これは、スコピエでの会議で得られた数少ない合意のひとつである。ここ数年、閣僚理事会は過去とは異なり、OSCEの3つの主要活動分野のいずれにおいても、OSCEの活動に関する決定を採択することができず、このことは改めて、OSCEを苦しめている危機とその退廃状態を浮き彫りにしている。一方、閣僚会合後、集団安全保障条約機構加盟国の代表団団長は共同声明を採択し、集団安全保障条約機構の有効性を高め、前向きで統一的な問題を模索・促進し、相互の関心事である安全保障問題の解決に向けて、イデオロギーにとらわれない現実的な対話のムードを醸成する必要性を訴えた。

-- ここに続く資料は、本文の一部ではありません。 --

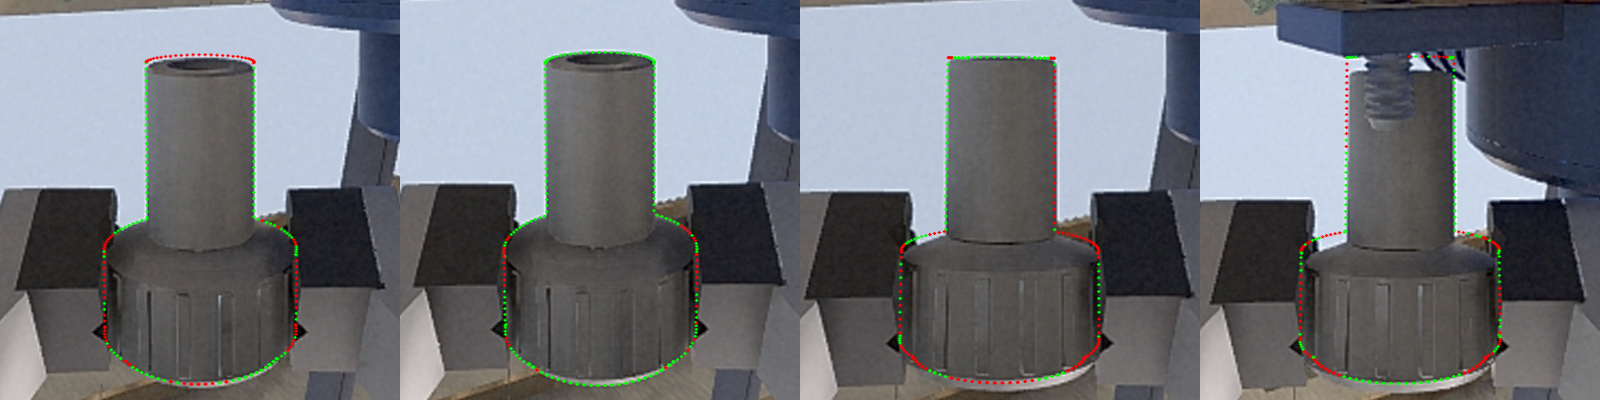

2025年にはヘルシンキ最終法が50周年を迎えるが、その記念すべき年にフィンランドがOSCEの議長国を務めることがすでに決定している。しかし、OSCEは危機的な状況にある悲惨な状態でこの記念すべき年を迎えようとしており、大陸での協力を強化するための統一的な措置を成功させる見込みは依然として乏しい。OSCEが共通の利益を考慮し、前向きで統一的なアジェンダに従って活動しない限り、OSCEは崩壊する運命にある。